Boris Johnson is under mounting pressure to end the chaos by bringing forward the date for exempting fully vaccinated people from self-isolation rules.
The rate of Covid-infected people avoiding naming close contacts has risen consistently since the third wave started to gather steam in June, from 14.1 per cent to 23.1 per cent in the most recent week. Blue bars show the number of people contacted by Test and Trace who didn’t name any close contacts, while the red line shows how the proportion of people not giving away any details has risen over time
A record 1.5million people were asked to self-isolate by NHS Test and Trace last week, official data shows as England’s ‘pingdemic’ chaos continues to rage on
Keir Starmer demands self-isolation for double-jabbed ends on August 7 more than a WEEK before government’s plan as Scotland and Wales lead the way
Boris Johnson s under mounting pressure today to end the ‘Pingdemic’ by bringing forward the date for exempting fully vaccinated people from self-isolation rules.

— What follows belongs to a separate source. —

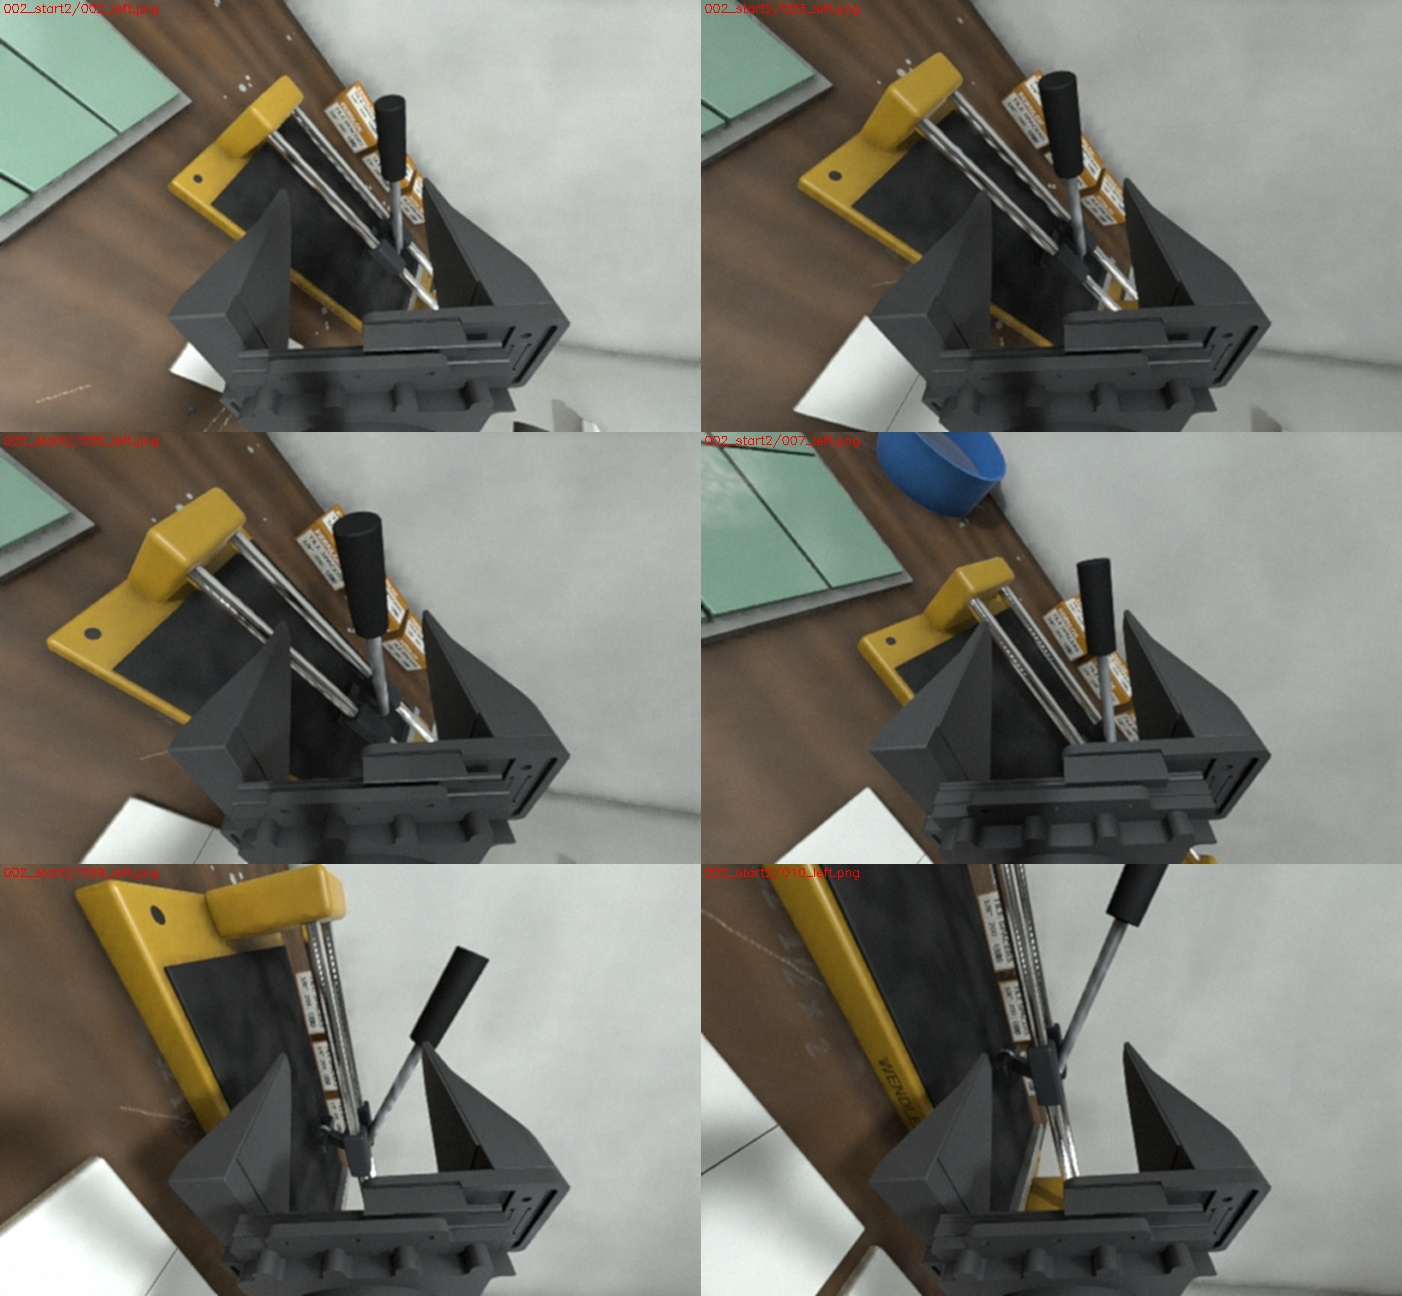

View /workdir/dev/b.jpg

Keir Starmer has joined calls to bring the August 16 timetable forward to August 7 – pointing out that is what Wales has chosen to do.
Scotland is also due to remove the requirement for the double-jabbed who come into contact with positive cases from August 9 – but the PM has refused to budge despite stricken businesses warning of food shortages.
In a round of interviews this morning, Transport Secretary Grant Shapps reiterated that there is no intention of changing the date, although he admitted: ‘We are being, if you like, slightly cautious about it.’
However, Sir Keir said in a statement: ‘This has been a summer of chaos for British businesses and British families.’
‘The Tory government has never been able to explain the logic of their self-isolation rules and has just repeated the same mistakes over and over again.
‘While the British public have been trying to do the right thing, we saw this Government’s instincts when Boris Johnson and Rishi Sunak tried to avoid the isolation millions have had to endure.
‘The Government’s slapdash approach to this global pandemic is crippling our economy and creating real problems for businesses and families alike. Welsh Labour has shown what can be done and it’s time for the Tories to do the same.’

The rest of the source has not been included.